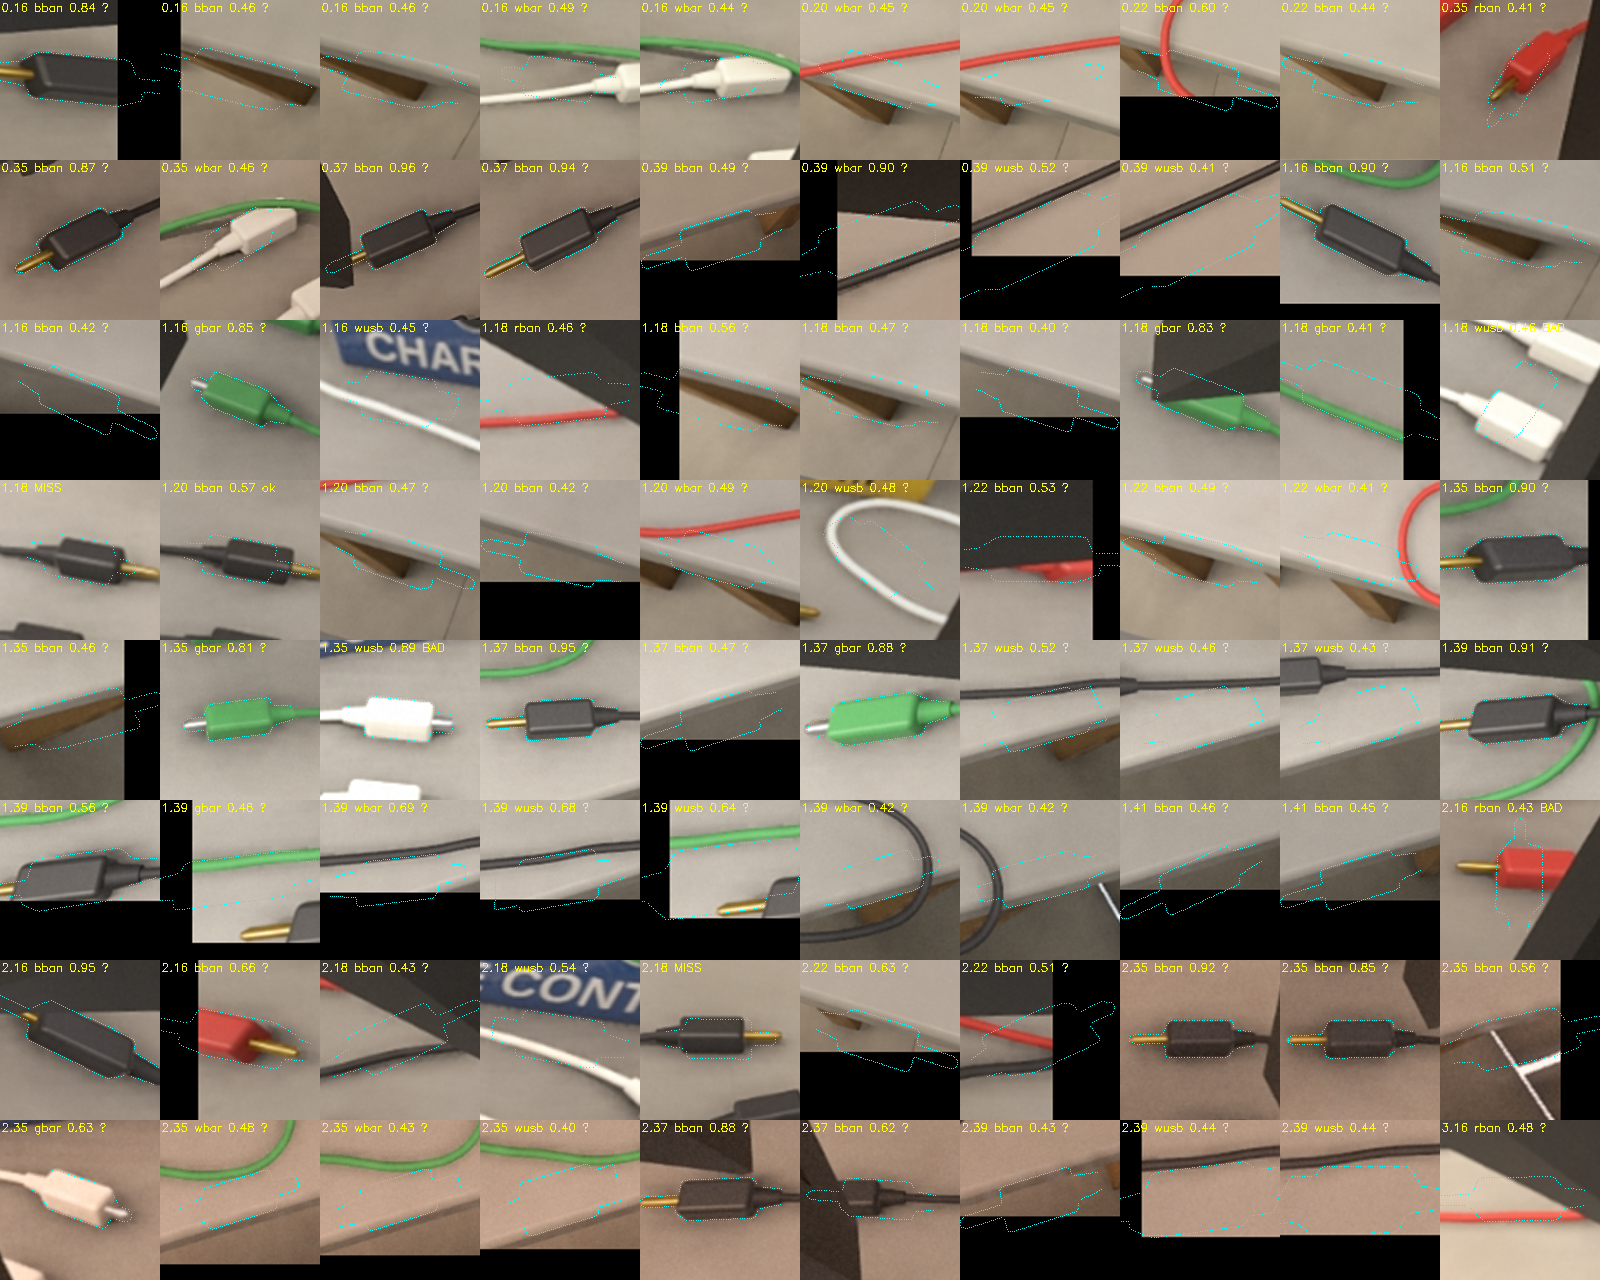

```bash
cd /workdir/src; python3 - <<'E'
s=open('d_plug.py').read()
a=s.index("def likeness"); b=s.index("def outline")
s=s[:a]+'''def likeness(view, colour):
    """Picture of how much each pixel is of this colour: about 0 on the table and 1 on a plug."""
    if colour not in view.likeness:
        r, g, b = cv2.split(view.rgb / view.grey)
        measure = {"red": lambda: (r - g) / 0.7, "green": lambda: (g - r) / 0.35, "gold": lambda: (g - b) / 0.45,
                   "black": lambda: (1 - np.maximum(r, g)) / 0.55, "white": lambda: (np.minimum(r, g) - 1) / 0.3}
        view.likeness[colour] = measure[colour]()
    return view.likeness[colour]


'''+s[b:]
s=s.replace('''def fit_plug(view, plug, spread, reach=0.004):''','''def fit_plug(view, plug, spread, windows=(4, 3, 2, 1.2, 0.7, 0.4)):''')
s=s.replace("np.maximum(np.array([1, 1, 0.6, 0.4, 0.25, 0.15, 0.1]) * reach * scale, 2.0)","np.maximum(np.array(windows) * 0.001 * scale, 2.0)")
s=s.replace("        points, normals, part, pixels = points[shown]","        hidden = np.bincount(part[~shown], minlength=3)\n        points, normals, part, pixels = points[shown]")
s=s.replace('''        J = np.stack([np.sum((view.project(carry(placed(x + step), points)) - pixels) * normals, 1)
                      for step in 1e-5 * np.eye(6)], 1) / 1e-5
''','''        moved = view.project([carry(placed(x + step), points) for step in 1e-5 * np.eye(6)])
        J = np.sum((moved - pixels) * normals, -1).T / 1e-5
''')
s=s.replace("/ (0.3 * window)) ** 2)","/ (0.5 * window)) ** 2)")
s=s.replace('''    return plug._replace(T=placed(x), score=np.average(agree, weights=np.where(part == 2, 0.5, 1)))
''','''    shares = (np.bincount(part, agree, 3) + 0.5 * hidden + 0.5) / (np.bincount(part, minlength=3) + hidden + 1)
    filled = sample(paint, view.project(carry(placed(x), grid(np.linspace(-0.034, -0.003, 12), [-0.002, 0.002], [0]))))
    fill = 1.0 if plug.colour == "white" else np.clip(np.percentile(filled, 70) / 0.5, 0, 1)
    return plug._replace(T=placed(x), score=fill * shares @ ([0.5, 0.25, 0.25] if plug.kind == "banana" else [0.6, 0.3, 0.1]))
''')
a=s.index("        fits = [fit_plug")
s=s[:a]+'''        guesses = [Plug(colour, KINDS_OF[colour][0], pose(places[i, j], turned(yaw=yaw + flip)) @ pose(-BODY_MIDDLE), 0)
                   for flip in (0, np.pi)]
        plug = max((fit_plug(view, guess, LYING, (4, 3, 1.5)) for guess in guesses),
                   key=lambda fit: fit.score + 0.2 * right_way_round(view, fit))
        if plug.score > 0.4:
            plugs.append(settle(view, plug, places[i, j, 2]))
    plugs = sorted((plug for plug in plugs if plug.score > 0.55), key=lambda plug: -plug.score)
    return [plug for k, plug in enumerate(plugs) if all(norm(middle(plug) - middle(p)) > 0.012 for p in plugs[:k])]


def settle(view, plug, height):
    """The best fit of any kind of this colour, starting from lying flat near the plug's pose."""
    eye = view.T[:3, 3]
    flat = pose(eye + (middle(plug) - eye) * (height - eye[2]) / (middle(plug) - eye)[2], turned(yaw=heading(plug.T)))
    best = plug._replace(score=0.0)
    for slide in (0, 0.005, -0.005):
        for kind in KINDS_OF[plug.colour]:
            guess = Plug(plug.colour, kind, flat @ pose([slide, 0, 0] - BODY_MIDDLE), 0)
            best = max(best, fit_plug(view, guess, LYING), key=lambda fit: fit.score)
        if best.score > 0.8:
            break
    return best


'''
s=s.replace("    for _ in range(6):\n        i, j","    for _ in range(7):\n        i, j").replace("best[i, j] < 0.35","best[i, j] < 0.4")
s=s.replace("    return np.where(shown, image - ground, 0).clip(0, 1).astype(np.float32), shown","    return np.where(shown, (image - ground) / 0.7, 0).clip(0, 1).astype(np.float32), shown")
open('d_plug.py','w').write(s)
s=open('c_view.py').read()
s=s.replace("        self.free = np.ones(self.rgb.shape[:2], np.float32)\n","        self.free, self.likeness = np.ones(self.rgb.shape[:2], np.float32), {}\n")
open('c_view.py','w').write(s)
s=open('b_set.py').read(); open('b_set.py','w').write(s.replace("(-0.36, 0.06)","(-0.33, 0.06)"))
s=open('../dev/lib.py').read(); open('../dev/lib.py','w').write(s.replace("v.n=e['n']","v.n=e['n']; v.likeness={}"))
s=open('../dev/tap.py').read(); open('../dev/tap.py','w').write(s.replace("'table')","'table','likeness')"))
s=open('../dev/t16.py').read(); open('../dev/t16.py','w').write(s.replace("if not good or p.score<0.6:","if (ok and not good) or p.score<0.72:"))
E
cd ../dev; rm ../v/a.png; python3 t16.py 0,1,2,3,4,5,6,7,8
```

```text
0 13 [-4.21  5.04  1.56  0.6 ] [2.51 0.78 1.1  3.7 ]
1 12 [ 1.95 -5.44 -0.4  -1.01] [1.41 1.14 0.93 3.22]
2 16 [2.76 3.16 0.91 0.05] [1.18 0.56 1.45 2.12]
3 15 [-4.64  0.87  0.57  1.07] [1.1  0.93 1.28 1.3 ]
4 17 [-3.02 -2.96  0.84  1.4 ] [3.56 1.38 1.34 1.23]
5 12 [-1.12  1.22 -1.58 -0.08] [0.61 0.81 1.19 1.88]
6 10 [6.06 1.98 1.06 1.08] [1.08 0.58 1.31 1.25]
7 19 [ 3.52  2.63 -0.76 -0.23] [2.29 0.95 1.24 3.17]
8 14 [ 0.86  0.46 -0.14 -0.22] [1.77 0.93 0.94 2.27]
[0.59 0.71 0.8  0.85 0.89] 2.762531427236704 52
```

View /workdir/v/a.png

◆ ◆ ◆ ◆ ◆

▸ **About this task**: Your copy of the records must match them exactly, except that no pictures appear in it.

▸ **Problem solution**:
```bash
cd /workdir/src; python3 - <<'E'
s=open('d_plug.py').read()
a=s.index("def likeness"); b=s.index("def outline")
s=s[:a]+'''def likeness(view, colour):
    """Picture of how much each pixel is of this colour: about 0 on the table and 1 on a plug."""
    if colour not in view.likeness:
        r, g, b = cv2.split(view.rgb / view.grey)
        measure = {"red": lambda: (r - g) / 0.7, "green": lambda: (g - r) / 0.35, "gold": lambda: (g - b) / 0.45,
                   "black": lambda: (1 - np.maximum(r, g)) / 0.55, "white": lambda: (np.minimum(r, g) - 1) / 0.3}
        view.likeness[colour] = measure[colour]()
    return view.likeness[colour]


'''+s[b:]
s=s.replace('''def fit_plug(view, plug, spread, reach=0.004):''','''def fit_plug(view, plug, spread, windows=(4, 3, 2, 1.2, 0.7, 0.4)):''')
s=s.replace("np.maximum(np.array([1, 1, 0.6, 0.4, 0.25, 0.15, 0.1]) * reach * scale, 2.0)","np.maximum(np.array(windows) * 0.001 * scale, 2.0)")
s=s.replace("        points, normals, part, pixels = points[shown]","        hidden = np.bincount(part[~shown], minlength=3)\n        points, normals, part, pixels = points[shown]")
s=s.replace('''        J = np.stack([np.sum((view.project(carry(placed(x + step), points)) - pixels) * normals, 1)
                      for step in 1e-5 * np.eye(6)], 1) / 1e-5
''','''        moved = view.project([carry(placed(x + step), points) for step in 1e-5 * np.eye(6)])
        J = np.sum((moved - pixels) * normals, -1).T / 1e-5
''')
s=s.replace("/ (0.3 * window)) ** 2)","/ (0.5 * window)) ** 2)")
s=s.replace('''    return plug._replace(T=placed(x), score=np.average(agree, weights=np.where(part == 2, 0.5, 1)))
''','''    shares = (np.bincount(part, agree, 3) + 0.5 * hidden + 0.5) / (np.bincount(part, minlength=3) + hidden + 1)
    filled = sample(paint, view.project(carry(placed(x), grid(np.linspace(-0.034, -0.003, 12), [-0.002, 0.002], [0]))))
    fill = 1.0 if plug.colour == "white" else np.clip(np.percentile(filled, 70) / 0.5, 0, 1)
    return plug._replace(T=placed(x), score=fill * shares @ ([0.5, 0.25, 0.25] if plug.kind == "banana" else [0.6, 0.3, 0.1]))
''')
a=s.index("        fits = [fit_plug")
s=s[:a]+'''        guesses = [Plug(colour, KINDS_OF[colour][0], pose(places[i, j], turned(yaw=yaw + flip)) @ pose(-BODY_MIDDLE), 0)
                   for flip in (0, np.pi)]
        plug = max((fit_plug(view, guess, LYING, (4, 3, 1.5)) for guess in guesses),
                   key=lambda fit: fit.score + 0.2 * right_way_round(view, fit))
        if plug.score > 0.4:
            plugs.append(settle(view, plug, places[i, j, 2]))
    plugs = sorted((plug for plug in plugs if plug.score > 0.55), key=lambda plug: -plug.score)
    return [plug for k, plug in enumerate(plugs) if all(norm(middle(plug) - middle(p)) > 0.012 for p in plugs[:k])]


def settle(view, plug, height):
    """The best fit of any kind of this colour, starting from lying flat near the plug's pose."""
    eye = view.T[:3, 3]
    flat = pose(eye + (middle(plug) - eye) * (height - eye[2]) / (middle(plug) - eye)[2], turned(yaw=heading(plug.T)))
    best = plug._replace(score=0.0)
    for slide in (0, 0.005, -0.005):
        for kind in KINDS_OF[plug.colour]:
            guess = Plug(plug.colour, kind, flat @ pose([slide, 0, 0] - BODY_MIDDLE), 0)
            best = max(best, fit_plug(view, guess, LYING), key=lambda fit: fit.score)
        if best.score > 0.8:
            break
    return best


'''
s=s.replace("    for _ in range(6):\n        i, j","    for _ in range(7):\n        i, j").replace("best[i, j] < 0.35","best[i, j] < 0.4")
s=s.replace("    return np.where(shown, image - ground, 0).clip(0, 1).astype(np.float32), shown","    return np.where(shown, (image - ground) / 0.7, 0).clip(0, 1).astype(np.float32), shown")
open('d_plug.py','w').write(s)
s=open('c_view.py').read()
s=s.replace("        self.free = np.ones(self.rgb.shape[:2], np.float32)\n","        self.free, self.likeness = np.ones(self.rgb.shape[:2], np.float32), {}\n")
open('c_view.py','w').write(s)
s=open('b_set.py').read(); open('b_set.py','w').write(s.replace("(-0.36, 0.06)","(-0.33, 0.06)"))
s=open('../dev/lib.py').read(); open('../dev/lib.py','w').write(s.replace("v.n=e['n']","v.n=e['n']; v.likeness={}"))
s=open('../dev/tap.py').read(); open('../dev/tap.py','w').write(s.replace("'table')","'table','likeness')"))
s=open('../dev/t16.py').read(); open('../dev/t16.py','w').write(s.replace("if not good or p.score<0.6:","if (ok and not good) or p.score<0.72:"))
E
cd ../dev; rm ../v/a.png; python3 t16.py 0,1,2,3,4,5,6,7,8
```

```text
0 13 [-4.21  5.04  1.56  0.6 ] [2.51 0.78 1.1  3.7 ]
1 12 [ 1.95 -5.44 -0.4  -1.01] [1.41 1.14 0.93 3.22]
2 16 [2.76 3.16 0.91 0.05] [1.18 0.56 1.45 2.12]
3 15 [-4.64  0.87  0.57  1.07] [1.1  0.93 1.28 1.3 ]
4 17 [-3.02 -2.96  0.84  1.4 ] [3.56 1.38 1.34 1.23]
5 12 [-1.12  1.22 -1.58 -0.08] [0.61 0.81 1.19 1.88]
6 10 [6.06 1.98 1.06 1.08] [1.08 0.58 1.31 1.25]
7 19 [ 3.52  2.63 -0.76 -0.23] [2.29 0.95 1.24 3.17]
8 14 [ 0.86  0.46 -0.14 -0.22] [1.77 0.93 0.94 2.27]
[0.59 0.71 0.8  0.85 0.89] 2.762531427236704 52
```

View /workdir/v/a.png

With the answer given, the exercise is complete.